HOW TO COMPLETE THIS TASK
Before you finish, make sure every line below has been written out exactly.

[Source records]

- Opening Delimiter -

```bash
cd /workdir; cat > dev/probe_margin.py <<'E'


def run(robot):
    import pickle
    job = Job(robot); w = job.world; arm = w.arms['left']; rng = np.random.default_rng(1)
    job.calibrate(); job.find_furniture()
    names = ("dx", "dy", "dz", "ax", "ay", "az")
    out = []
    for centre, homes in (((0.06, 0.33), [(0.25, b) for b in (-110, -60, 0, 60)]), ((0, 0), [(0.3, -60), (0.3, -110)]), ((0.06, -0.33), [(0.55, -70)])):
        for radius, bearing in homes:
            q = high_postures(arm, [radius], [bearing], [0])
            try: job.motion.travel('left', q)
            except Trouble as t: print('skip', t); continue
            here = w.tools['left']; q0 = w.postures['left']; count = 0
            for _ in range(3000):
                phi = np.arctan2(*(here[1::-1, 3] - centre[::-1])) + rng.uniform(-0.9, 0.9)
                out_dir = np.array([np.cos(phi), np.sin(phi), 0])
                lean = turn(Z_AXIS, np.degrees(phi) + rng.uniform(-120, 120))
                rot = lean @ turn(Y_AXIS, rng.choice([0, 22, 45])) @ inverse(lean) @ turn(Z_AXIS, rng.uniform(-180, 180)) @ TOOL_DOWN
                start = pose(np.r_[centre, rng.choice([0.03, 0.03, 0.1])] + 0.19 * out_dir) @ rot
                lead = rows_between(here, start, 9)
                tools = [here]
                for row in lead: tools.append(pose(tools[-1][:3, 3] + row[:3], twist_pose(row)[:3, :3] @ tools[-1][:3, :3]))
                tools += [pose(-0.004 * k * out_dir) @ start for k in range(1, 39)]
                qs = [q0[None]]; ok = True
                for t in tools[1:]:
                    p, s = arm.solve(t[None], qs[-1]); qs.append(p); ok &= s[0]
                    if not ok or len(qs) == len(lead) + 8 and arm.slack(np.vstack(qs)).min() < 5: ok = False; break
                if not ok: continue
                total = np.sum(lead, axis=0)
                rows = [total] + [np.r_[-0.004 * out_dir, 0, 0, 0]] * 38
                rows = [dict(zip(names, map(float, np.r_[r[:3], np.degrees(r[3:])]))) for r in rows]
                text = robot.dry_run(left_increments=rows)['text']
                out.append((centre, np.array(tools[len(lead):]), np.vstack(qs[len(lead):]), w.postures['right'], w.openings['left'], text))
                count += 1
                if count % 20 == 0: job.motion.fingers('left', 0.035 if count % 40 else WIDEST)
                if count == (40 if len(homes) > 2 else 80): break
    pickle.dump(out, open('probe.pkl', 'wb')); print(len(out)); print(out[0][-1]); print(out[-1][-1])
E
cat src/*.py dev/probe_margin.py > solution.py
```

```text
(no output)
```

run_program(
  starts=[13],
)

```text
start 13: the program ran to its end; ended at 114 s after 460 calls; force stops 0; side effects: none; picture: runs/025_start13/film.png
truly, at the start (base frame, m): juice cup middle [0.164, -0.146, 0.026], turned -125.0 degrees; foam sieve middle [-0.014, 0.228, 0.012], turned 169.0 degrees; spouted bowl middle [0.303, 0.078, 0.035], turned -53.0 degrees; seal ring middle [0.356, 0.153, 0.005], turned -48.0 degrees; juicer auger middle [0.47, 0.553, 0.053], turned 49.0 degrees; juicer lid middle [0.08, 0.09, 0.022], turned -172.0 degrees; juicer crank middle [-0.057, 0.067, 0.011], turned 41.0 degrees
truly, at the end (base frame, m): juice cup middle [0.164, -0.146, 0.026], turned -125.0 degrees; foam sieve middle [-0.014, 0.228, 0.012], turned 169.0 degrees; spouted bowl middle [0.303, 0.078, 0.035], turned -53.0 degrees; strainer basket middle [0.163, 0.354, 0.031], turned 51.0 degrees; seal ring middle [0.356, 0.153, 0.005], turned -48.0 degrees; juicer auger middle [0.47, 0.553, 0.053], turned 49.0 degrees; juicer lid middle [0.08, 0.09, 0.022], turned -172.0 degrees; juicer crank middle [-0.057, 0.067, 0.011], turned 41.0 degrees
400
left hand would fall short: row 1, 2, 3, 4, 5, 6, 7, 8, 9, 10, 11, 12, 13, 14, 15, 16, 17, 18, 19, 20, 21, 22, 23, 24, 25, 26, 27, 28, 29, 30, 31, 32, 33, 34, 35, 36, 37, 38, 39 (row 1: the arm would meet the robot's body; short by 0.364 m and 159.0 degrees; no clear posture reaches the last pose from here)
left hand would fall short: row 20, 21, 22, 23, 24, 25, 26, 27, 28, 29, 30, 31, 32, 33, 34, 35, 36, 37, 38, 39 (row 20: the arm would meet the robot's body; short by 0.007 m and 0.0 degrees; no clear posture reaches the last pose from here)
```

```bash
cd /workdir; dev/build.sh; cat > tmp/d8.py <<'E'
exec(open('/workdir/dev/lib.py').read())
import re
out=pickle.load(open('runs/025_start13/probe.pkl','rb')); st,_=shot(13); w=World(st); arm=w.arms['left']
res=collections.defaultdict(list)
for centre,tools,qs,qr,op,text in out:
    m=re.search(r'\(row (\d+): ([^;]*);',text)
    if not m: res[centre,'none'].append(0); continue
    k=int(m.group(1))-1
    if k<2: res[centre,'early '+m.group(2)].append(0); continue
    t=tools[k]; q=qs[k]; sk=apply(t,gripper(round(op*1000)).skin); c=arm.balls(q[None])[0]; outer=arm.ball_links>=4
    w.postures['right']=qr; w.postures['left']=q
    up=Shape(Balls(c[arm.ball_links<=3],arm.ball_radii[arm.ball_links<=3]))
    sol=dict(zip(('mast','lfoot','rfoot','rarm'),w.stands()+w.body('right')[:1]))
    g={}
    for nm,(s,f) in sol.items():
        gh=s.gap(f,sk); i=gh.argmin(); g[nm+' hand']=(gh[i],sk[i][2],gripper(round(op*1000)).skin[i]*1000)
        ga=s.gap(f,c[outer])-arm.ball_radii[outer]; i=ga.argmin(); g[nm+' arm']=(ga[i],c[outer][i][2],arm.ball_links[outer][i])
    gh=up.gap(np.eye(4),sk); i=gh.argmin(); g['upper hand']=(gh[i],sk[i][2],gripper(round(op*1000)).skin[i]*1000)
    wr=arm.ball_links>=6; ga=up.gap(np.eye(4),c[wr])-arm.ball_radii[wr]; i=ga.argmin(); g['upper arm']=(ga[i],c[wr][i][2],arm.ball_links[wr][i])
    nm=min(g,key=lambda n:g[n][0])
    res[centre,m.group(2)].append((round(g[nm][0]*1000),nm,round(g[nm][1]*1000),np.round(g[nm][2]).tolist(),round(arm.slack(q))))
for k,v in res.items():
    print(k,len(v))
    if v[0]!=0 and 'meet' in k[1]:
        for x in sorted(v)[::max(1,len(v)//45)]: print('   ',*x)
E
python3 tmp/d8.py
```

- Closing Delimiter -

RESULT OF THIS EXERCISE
```bash
cd /workdir; cat > dev/probe_margin.py <<'E'


def run(robot):
    import pickle
    job = Job(robot); w = job.world; arm = w.arms['left']; rng = np.random.default_rng(1)
    job.calibrate(); job.find_furniture()
    names = ("dx", "dy", "dz", "ax", "ay", "az")
    out = []
    for centre, homes in (((0.06, 0.33), [(0.25, b) for b in (-110, -60, 0, 60)]), ((0, 0), [(0.3, -60), (0.3, -110)]), ((0.06, -0.33), [(0.55, -70)])):
        for radius, bearing in homes:
            q = high_postures(arm, [radius], [bearing], [0])
            try: job.motion.travel('left', q)
            except Trouble as t: print('skip', t); continue
            here = w.tools['left']; q0 = w.postures['left']; count = 0
            for _ in range(3000):
                phi = np.arctan2(*(here[1::-1, 3] - centre[::-1])) + rng.uniform(-0.9, 0.9)
                out_dir = np.array([np.cos(phi), np.sin(phi), 0])
                lean = turn(Z_AXIS, np.degrees(phi) + rng.uniform(-120, 120))
                rot = lean @ turn(Y_AXIS, rng.choice([0, 22, 45])) @ inverse(lean) @ turn(Z_AXIS, rng.uniform(-180, 180)) @ TOOL_DOWN
                start = pose(np.r_[centre, rng.choice([0.03, 0.03, 0.1])] + 0.19 * out_dir) @ rot
                lead = rows_between(here, start, 9)
                tools = [here]
                for row in lead: tools.append(pose(tools[-1][:3, 3] + row[:3], twist_pose(row)[:3, :3] @ tools[-1][:3, :3]))
                tools += [pose(-0.004 * k * out_dir) @ start for k in range(1, 39)]
                qs = [q0[None]]; ok = True
                for t in tools[1:]:
                    p, s = arm.solve(t[None], qs[-1]); qs.append(p); ok &= s[0]
                    if not ok or len(qs) == len(lead) + 8 and arm.slack(np.vstack(qs)).min() < 5: ok = False; break
                if not ok: continue
                total = np.sum(lead, axis=0)
                rows = [total] + [np.r_[-0.004 * out_dir, 0, 0, 0]] * 38
                rows = [dict(zip(names, map(float, np.r_[r[:3], np.degrees(r[3:])]))) for r in rows]
                text = robot.dry_run(left_increments=rows)['text']
                out.append((centre, np.array(tools[len(lead):]), np.vstack(qs[len(lead):]), w.postures['right'], w.openings['left'], text))
                count += 1
                if count % 20 == 0: job.motion.fingers('left', 0.035 if count % 40 else WIDEST)
                if count == (40 if len(homes) > 2 else 80): break
    pickle.dump(out, open('probe.pkl', 'wb')); print(len(out)); print(out[0][-1]); print(out[-1][-1])
E
cat src/*.py dev/probe_margin.py > solution.py
```

```text
(no output)
```

run_program(
  starts=[13],
)

```text
start 13: the program ran to its end; ended at 114 s after 460 calls; force stops 0; side effects: none; picture: runs/025_start13/film.png
truly, at the start (base frame, m): juice cup middle [0.164, -0.146, 0.026], turned -125.0 degrees; foam sieve middle [-0.014, 0.228, 0.012], turned 169.0 degrees; spouted bowl middle [0.303, 0.078, 0.035], turned -53.0 degrees; seal ring middle [0.356, 0.153, 0.005], turned -48.0 degrees; juicer auger middle [0.47, 0.553, 0.053], turned 49.0 degrees; juicer lid middle [0.08, 0.09, 0.022], turned -172.0 degrees; juicer crank middle [-0.057, 0.067, 0.011], turned 41.0 degrees
truly, at the end (base frame, m): juice cup middle [0.164, -0.146, 0.026], turned -125.0 degrees; foam sieve middle [-0.014, 0.228, 0.012], turned 169.0 degrees; spouted bowl middle [0.303, 0.078, 0.035], turned -53.0 degrees; strainer basket middle [0.163, 0.354, 0.031], turned 51.0 degrees; seal ring middle [0.356, 0.153, 0.005], turned -48.0 degrees; juicer auger middle [0.47, 0.553, 0.053], turned 49.0 degrees; juicer lid middle [0.08, 0.09, 0.022], turned -172.0 degrees; juicer crank middle [-0.057, 0.067, 0.011], turned 41.0 degrees
400
left hand would fall short: row 1, 2, 3, 4, 5, 6, 7, 8, 9, 10, 11, 12, 13, 14, 15, 16, 17, 18, 19, 20, 21, 22, 23, 24, 25, 26, 27, 28, 29, 30, 31, 32, 33, 34, 35, 36, 37, 38, 39 (row 1: the arm would meet the robot's body; short by 0.364 m and 159.0 degrees; no clear posture reaches the last pose from here)
left hand would fall short: row 20, 21, 22, 23, 24, 25, 26, 27, 28, 29, 30, 31, 32, 33, 34, 35, 36, 37, 38, 39 (row 20: the arm would meet the robot's body; short by 0.007 m and 0.0 degrees; no clear posture reaches the last pose from here)
```

```bash
cd /workdir; dev/build.sh; cat > tmp/d8.py <<'E'
exec(open('/workdir/dev/lib.py').read())
import re
out=pickle.load(open('runs/025_start13/probe.pkl','rb')); st,_=shot(13); w=World(st); arm=w.arms['left']
res=collections.defaultdict(list)
for centre,tools,qs,qr,op,text in out:
    m=re.search(r'\(row (\d+): ([^;]*);',text)
    if not m: res[centre,'none'].append(0); continue
    k=int(m.group(1))-1
    if k<2: res[centre,'early '+m.group(2)].append(0); continue
    t=tools[k]; q=qs[k]; sk=apply(t,gripper(round(op*1000)).skin); c=arm.balls(q[None])[0]; outer=arm.ball_links>=4
    w.postures['right']=qr; w.postures['left']=q
    up=Shape(Balls(c[arm.ball_links<=3],arm.ball_radii[arm.ball_links<=3]))
    sol=dict(zip(('mast','lfoot','rfoot','rarm'),w.stands()+w.body('right')[:1]))
    g={}
    for nm,(s,f) in sol.items():
        gh=s.gap(f,sk); i=gh.argmin(); g[nm+' hand']=(gh[i],sk[i][2],gripper(round(op*1000)).skin[i]*1000)
        ga=s.gap(f,c[outer])-arm.ball_radii[outer]; i=ga.argmin(); g[nm+' arm']=(ga[i],c[outer][i][2],arm.ball_links[outer][i])
    gh=up.gap(np.eye(4),sk); i=gh.argmin(); g['upper hand']=(gh[i],sk[i][2],gripper(round(op*1000)).skin[i]*1000)
    wr=arm.ball_links>=6; ga=up.gap(np.eye(4),c[wr])-arm.ball_radii[wr]; i=ga.argmin(); g['upper arm']=(ga[i],c[wr][i][2],arm.ball_links[wr][i])
    nm=min(g,key=lambda n:g[n][0])
    res[centre,m.group(2)].append((round(g[nm][0]*1000),nm,round(g[nm][1]*1000),np.round(g[nm][2]).tolist(),round(arm.slack(q))))
for k,v in res.items():
    print(k,len(v))
    if v[0]!=0 and 'meet' in k[1]:
        for x in sorted(v)[::max(1,len(v)//45)]: print('   ',*x)
E
python3 tmp/d8.py
```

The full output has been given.